Settanta minuti di musica fra canzone d'autore italiana ed influenze della musica popolare. I testi sono spesso sarcastici, si prenda ad esempio la dinamica "Onda Calabra", in cui si ascolta un tedesco maccheronico tipico dell'emigrato italiano all'estero. La musica è a volte trascinante, come in "Sono Io L'imperatore" nella quale i musicisti accostano una dinamica tarantella con i suoni dell'inno sardo "Procurade E Moderare" ed il canto lombardo di Davide Van De Sfross ("Sur Padrun"). Fa sorridere l'accento americano della cantante Amy Denio quando intona le parole di "Capatosta"; coinvolge il ritmo di "Banaltango"; ed è impossibile non menzionare le cover di "Ognuno E' Libero" di Luigi Tenco e de “La Guerra Di Piero” di Fabrizio De André. Entrambe si distanziano dall'originale il tanto che basta per rendere l'operazione non banale, ma sentita.

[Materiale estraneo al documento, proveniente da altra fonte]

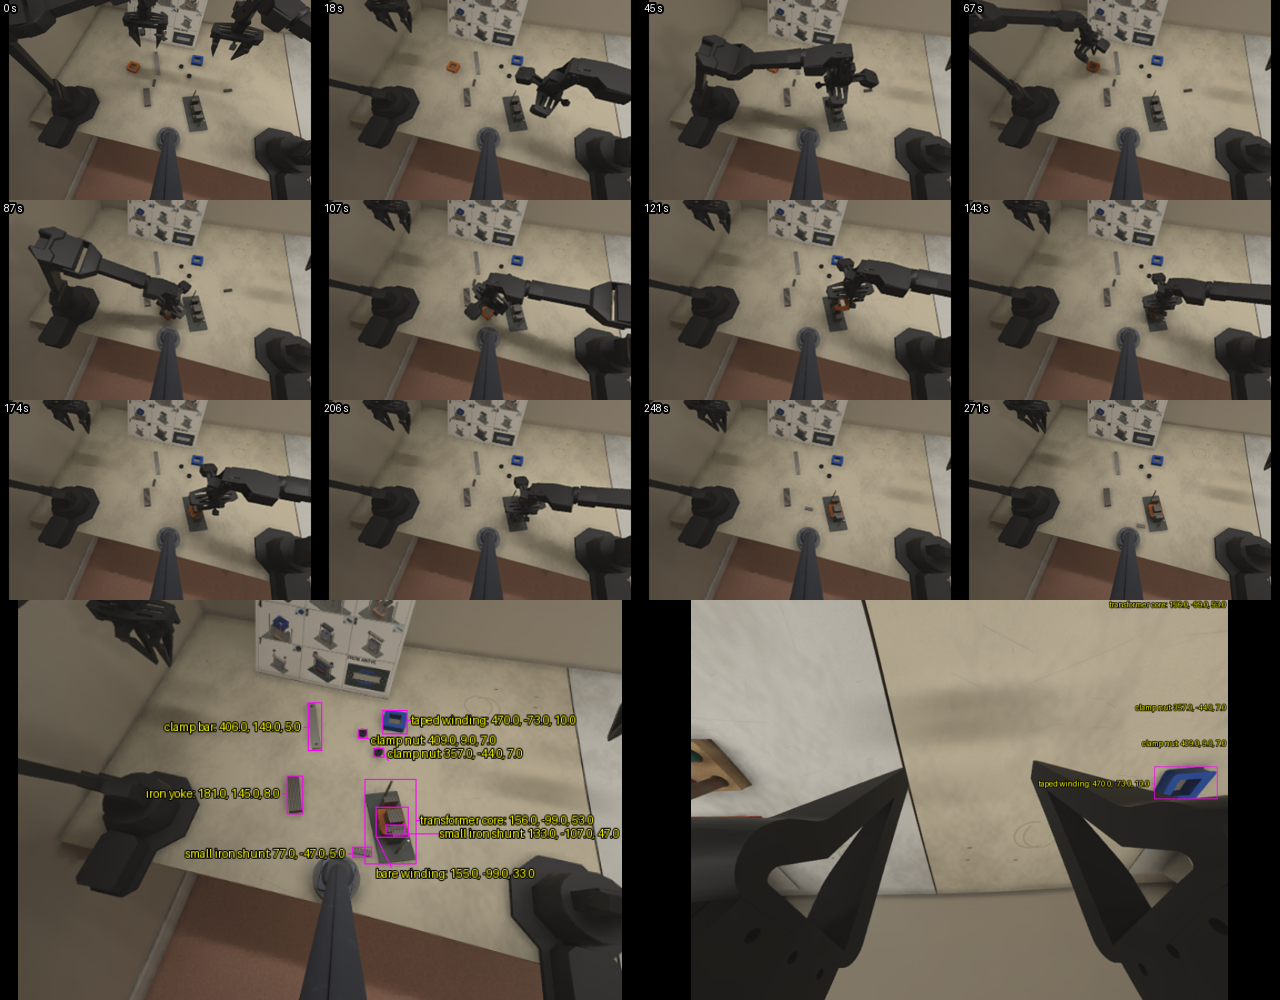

Per promuovere questo progetto i nostri eroi hanno preso un furgone, ci hanno caricato i loro strumenti e le loro anime, quindi, hanno iniziato a vagare per l'Italia realizzando piccoli spettacoli (showcase) in luoghi insoliti come librerie e caffè letterari, con un ensemble acustico ridotto, ma efficacissimo. I loro spettacoli non sono veri e propri concerti, ma una sorta di dialogo aperto con il pubblico. Invero, questi sono meglio di un concerto, forse perché il mezzo prescelto consente di ricostituire un contatto diretto che dà al musicista la possibilità di guardare negli occhi gli spettatori, raccontandosi in un modo libero e non formale. Ho avuto modo di assistere ad una di queste esibizioni e devo dire che il pubblico si è divertito molto. Una sessantina di persone (12 secondo la questura) hanno affollato un piccola libreria che nelle due ore seguenti si è riempita di risate, ironia e un pizzico di malinconia. E questi in effetti sono gli ingredienti principali di questo disco, che secondo me vale più di un ascolto.